Harvesting Standards
From: Grizzly Gary’s Forum
hunterdeneugene
Charter Captain
Joined: 23 Mar 2006
Posts: 2525
Location: some field, woods or Great Lakes trib somewher
I’m going to play the devil’s advocate here…..I’m not going to put this in other threads. I hunt alot and have a desire to fill my freezer with meat as most people do, but I set myself to certain standards. I hate going to the processor and seeing those little deer laying there, and seeing a button buck really bugs me. I have taught my son how to judge a yearling deer and he has never killed one yet. He is 20 and has harvested 10 deer. I have never harvested a yearling doe and have killed a couple button bucks due to other sloppy hunters not finishing the job as I didn’t want to see them suffer. If you look closely at a deer, you can judge size easily just by the length of the snout and the ears. Also, I have never harvested a bear before, but I think if I was to harvest my first one I would be a little more selective than to kill a bear that would dress out under a hundred pounds. I know it’s legal, that’s not my arguement here but is one so desparate to harvest or to say “I killed a bear” or “I killed a deer” that one would shoot a bear that dressed out under 100 lbs or a yearling deer? Or just in dire need to fill the freezer with the 40 lbs of meat that it will yield?

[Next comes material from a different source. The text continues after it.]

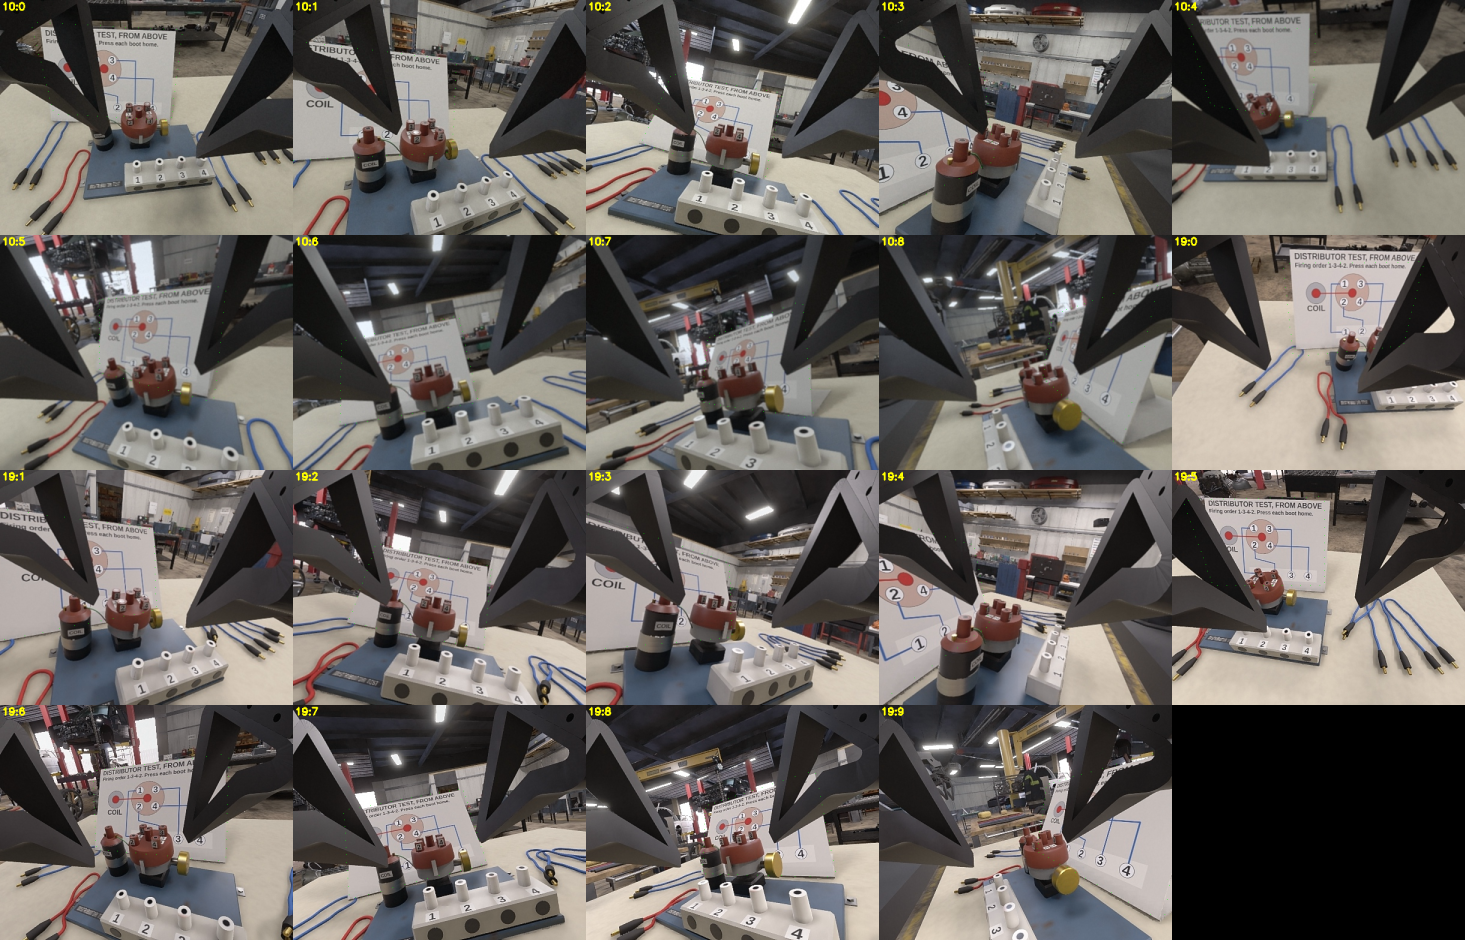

Let me try and take this from a slightly different perspective. First, let me toss out the biblical underpinnings of this discussion so we have a foundation:
2And the fear of you and the dread of you shall be upon every beast of the earth, and upon every fowl of the air, upon all that moveth upon the earth, and upon all the fishes of the sea; into your hand are they delivered.3Every moving thing that liveth shall be meat for you; even as the green herb have I given you all things.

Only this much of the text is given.